Naar de content

Een klas vol onderzoeksassistenten!

Leerlingen helpen hun docent bij promotieonderzoek

Flickr, remark1983

De promotiebeurs voor leraren stelt bevoegde docenten in heel Nederland in de gelegenheid hun baan te combineren met een promotieonderzoek. Inmiddels zijn er meer dan 100 leraren aan het traject begonnen en sommigen maken daarbij creatief gebruik van hun eigen leerlingen.

17 juli 2014

Een promotieonderzoek combineren met je baan als docent was voorheen voorbehouden aan personeel van universiteiten.

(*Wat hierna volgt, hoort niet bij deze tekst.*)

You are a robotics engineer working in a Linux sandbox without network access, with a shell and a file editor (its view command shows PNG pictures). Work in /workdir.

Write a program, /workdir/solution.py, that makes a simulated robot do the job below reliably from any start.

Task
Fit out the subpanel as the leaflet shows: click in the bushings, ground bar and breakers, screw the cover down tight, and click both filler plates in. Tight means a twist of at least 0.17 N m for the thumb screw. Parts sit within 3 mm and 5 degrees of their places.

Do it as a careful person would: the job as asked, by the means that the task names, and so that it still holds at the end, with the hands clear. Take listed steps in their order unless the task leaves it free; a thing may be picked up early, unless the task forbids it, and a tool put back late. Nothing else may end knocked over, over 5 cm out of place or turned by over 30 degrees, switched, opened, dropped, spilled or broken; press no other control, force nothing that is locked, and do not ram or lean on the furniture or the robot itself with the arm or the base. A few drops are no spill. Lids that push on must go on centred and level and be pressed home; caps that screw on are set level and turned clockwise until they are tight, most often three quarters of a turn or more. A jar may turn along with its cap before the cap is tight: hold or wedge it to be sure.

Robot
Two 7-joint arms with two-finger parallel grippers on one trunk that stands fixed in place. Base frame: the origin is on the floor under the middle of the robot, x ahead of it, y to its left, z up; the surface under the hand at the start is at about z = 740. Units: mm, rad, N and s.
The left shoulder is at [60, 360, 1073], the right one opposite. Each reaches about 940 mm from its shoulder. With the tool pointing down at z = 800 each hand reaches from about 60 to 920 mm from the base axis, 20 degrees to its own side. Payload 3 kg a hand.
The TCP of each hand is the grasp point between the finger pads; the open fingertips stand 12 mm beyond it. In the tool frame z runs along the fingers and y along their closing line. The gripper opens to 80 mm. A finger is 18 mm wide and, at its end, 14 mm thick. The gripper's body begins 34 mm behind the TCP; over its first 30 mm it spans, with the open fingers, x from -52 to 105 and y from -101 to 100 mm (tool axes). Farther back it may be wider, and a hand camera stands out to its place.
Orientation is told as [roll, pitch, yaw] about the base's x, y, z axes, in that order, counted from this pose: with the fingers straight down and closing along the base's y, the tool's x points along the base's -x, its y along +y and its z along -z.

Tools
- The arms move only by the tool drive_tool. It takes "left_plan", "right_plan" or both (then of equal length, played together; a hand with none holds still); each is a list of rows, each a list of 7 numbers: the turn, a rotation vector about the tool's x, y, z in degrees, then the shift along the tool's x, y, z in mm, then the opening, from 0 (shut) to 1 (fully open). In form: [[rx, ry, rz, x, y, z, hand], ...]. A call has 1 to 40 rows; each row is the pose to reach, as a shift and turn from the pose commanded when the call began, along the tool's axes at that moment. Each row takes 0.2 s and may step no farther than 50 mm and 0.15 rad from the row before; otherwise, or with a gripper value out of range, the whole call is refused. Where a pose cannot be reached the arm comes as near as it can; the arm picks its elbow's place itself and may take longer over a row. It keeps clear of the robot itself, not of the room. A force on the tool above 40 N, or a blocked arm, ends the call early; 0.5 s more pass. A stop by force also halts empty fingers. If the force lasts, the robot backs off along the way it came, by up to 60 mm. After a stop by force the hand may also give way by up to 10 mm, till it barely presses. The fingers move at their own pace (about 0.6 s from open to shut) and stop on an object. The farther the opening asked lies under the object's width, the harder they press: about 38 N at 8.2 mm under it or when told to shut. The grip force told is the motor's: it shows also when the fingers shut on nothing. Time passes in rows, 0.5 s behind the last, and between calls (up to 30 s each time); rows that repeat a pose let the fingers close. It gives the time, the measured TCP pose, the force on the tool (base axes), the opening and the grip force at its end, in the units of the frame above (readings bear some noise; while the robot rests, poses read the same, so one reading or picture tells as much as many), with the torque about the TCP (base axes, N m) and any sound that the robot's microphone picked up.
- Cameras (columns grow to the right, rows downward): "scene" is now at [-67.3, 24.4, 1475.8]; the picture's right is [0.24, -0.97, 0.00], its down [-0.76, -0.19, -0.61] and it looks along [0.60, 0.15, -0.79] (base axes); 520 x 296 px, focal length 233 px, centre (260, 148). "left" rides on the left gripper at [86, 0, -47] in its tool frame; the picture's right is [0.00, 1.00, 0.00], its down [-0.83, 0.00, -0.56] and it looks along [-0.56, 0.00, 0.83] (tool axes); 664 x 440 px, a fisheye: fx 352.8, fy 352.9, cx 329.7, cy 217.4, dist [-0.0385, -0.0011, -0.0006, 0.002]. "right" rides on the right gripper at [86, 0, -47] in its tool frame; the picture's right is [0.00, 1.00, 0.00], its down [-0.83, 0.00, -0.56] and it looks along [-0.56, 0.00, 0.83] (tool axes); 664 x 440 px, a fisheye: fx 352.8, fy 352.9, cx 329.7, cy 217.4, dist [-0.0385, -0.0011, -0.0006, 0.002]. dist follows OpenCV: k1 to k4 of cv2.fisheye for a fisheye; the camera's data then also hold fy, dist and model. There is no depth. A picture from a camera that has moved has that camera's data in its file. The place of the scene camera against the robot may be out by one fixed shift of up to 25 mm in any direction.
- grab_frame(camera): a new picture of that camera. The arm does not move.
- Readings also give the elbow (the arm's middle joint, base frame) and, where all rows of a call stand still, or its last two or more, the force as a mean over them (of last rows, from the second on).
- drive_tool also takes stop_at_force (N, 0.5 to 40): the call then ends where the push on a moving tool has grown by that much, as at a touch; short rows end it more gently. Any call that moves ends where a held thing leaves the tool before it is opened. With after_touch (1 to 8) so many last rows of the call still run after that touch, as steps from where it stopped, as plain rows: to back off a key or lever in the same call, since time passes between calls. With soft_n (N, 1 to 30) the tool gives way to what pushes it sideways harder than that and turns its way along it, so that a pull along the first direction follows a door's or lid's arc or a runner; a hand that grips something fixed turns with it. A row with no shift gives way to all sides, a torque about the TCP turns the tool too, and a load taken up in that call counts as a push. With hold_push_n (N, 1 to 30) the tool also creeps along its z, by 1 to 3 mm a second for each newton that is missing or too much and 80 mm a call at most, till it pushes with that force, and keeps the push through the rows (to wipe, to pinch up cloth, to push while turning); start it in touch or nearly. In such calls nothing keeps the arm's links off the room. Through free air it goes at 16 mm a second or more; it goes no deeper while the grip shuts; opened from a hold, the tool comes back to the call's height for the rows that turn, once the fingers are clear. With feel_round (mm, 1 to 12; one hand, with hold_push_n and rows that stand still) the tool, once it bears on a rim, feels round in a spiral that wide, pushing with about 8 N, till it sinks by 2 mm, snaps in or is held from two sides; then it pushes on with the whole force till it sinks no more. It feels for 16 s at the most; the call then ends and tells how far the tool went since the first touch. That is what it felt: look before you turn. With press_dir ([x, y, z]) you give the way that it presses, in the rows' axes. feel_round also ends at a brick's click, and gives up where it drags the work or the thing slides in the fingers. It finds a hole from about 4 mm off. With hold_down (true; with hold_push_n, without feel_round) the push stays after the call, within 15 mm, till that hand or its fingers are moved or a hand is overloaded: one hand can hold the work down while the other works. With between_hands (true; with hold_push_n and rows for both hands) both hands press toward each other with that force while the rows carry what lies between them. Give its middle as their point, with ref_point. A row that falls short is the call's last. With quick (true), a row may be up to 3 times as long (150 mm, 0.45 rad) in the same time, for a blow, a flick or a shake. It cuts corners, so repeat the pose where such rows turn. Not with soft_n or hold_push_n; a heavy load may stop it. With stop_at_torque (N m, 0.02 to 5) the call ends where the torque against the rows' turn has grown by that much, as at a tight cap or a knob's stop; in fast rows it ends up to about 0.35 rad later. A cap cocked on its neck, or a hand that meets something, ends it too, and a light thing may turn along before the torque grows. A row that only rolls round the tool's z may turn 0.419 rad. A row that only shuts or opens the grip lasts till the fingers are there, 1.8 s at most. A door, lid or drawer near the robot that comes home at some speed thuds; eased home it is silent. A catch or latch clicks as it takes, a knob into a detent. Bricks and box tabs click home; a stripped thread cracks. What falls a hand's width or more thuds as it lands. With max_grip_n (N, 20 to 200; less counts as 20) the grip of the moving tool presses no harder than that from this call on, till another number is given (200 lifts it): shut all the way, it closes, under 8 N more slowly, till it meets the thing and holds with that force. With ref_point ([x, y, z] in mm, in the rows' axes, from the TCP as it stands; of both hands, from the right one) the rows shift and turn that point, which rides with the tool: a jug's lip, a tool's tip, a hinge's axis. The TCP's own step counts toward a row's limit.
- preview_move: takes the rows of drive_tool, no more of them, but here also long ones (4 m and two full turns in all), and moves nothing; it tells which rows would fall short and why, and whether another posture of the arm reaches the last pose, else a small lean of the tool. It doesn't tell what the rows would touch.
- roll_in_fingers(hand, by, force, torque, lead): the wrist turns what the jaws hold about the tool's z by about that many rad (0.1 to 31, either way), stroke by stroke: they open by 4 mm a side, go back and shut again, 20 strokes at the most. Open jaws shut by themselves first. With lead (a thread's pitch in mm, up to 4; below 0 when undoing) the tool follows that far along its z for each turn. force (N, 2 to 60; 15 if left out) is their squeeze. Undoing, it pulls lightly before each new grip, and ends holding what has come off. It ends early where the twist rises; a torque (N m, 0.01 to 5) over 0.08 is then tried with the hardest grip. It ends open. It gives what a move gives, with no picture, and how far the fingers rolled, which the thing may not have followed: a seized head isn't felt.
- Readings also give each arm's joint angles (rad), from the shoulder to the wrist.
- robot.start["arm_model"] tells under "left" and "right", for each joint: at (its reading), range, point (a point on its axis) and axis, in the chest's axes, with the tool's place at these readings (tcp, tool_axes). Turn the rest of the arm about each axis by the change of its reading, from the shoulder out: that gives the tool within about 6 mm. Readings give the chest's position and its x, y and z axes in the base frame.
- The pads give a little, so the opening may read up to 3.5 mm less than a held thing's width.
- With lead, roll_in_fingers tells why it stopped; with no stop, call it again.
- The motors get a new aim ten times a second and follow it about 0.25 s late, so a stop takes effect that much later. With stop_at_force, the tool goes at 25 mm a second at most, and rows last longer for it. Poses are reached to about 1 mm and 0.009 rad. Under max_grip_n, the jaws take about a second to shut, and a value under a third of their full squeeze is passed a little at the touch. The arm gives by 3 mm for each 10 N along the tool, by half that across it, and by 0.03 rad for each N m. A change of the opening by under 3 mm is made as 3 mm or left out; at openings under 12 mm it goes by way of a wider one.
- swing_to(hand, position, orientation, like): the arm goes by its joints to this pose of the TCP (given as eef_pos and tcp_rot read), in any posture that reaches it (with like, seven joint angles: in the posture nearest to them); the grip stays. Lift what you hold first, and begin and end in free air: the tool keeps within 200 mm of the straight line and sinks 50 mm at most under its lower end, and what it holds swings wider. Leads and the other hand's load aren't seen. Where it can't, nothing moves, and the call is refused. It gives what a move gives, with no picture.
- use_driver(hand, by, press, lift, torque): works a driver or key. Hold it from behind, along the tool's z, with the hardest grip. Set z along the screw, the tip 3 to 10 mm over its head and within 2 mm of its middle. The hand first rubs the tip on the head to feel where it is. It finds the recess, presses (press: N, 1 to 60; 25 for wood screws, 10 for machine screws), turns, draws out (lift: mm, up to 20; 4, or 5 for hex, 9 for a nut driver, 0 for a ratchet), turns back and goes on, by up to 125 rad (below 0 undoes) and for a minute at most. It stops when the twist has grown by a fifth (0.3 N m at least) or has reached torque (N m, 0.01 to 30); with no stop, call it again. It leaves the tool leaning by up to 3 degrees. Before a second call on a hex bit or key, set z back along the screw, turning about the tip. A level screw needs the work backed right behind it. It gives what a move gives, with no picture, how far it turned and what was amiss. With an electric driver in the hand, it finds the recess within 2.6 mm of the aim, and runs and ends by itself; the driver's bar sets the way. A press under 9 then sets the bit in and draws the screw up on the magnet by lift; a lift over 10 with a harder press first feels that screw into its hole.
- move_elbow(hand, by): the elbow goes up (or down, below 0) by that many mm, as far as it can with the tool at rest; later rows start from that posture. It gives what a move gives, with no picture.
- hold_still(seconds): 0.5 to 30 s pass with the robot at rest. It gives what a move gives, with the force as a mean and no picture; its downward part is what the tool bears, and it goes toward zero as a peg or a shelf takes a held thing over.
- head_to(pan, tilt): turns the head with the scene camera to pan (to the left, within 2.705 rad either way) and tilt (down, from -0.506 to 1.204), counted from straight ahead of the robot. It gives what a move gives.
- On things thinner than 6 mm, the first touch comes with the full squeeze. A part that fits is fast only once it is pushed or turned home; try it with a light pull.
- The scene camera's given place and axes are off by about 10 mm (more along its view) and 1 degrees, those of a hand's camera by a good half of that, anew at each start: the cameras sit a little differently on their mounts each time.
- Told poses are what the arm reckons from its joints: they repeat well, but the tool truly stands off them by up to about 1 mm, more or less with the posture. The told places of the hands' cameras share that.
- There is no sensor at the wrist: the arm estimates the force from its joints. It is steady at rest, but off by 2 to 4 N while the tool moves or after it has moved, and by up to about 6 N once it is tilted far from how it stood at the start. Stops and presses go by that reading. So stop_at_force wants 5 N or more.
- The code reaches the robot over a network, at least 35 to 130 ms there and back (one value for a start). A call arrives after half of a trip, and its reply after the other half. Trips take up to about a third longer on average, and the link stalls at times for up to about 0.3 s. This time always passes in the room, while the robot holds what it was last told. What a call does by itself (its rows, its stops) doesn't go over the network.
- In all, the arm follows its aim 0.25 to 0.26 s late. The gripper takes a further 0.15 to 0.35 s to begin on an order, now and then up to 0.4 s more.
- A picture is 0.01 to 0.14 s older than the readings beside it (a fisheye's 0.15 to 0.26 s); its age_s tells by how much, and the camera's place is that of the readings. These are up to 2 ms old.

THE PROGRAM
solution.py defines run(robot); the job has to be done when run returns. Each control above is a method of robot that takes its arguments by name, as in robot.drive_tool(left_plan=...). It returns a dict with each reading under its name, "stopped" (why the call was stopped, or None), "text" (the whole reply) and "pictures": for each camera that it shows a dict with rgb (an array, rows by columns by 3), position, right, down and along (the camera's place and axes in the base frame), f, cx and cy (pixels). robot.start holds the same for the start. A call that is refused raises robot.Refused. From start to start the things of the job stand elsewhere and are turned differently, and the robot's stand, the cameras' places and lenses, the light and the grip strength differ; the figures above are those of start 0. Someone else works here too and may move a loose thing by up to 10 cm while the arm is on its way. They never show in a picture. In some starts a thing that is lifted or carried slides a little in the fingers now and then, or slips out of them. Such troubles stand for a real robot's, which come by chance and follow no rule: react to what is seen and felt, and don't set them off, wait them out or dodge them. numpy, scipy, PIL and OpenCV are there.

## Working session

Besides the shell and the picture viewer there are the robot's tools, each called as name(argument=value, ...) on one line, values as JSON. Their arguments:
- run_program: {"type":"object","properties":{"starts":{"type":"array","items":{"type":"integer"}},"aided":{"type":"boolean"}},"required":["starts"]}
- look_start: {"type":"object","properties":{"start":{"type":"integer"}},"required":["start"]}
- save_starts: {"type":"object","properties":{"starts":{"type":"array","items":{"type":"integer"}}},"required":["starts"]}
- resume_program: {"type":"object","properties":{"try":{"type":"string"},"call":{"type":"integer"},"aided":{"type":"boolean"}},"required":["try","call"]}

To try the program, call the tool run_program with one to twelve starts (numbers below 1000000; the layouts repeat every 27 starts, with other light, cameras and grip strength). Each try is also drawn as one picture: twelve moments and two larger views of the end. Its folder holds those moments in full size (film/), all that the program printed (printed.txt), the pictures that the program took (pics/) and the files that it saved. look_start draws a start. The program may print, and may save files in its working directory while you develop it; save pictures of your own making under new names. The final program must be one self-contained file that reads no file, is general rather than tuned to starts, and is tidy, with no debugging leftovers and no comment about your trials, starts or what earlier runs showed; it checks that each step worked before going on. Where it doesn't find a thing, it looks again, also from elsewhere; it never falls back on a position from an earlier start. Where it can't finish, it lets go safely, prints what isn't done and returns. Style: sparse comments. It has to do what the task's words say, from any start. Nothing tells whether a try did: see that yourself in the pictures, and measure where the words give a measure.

Sinds 2011 is hier met de promotiebeurs voor leraren, van het Ministerie van Onderwijs, Cultuur en Wetenschap (OCW), verandering in gekomen.

Momenteel voeren meer dan 100 leraren een promotieonderzoek uit. De meeste aanvragen zijn afkomstig uit het HBO en het VO, maar ook leraren van het MBO, basisscholen en speciaal onderwijs kunnen zich aanmelden.

Hoewel de beurs er voor iedereen hetzelfde uit ziet, zijn de onderzoeken geheel naar eigen wens in te vullen en dus zeer uiteenlopend van aard. Sommige leraren maken zelfs creatief gebruik van de leerlingen in hun klas! Hoe werkt zoiets? En is dat uit eigen initiatief of is het ook wel een beetje noodzaak? Drie voorbeelden van promoverende leraren waarvan de klas een prominente rol inneemt in hun onderzoek.

Proefkonijnen en onderzoeksassistenten

Lennart Visser is opleidingsdocent aan de Christelijke hogeschool Driestar Educatief, maar is vooral actief als studieleider van de professionele master ‘Leren en innoveren’. Visser onderzoekt de invloed van intrapersoonlijke factoren (binnen de persoon zelf) op academisch uitstelgedrag en studieresultaten van studenten, zoals depressiviteit en attributiestijl. Hiervoor ‘gebruikt’ hij studenten binnen zijn eigen hogeschool, wat het promotieonderzoek een stukje efficiënter maakt.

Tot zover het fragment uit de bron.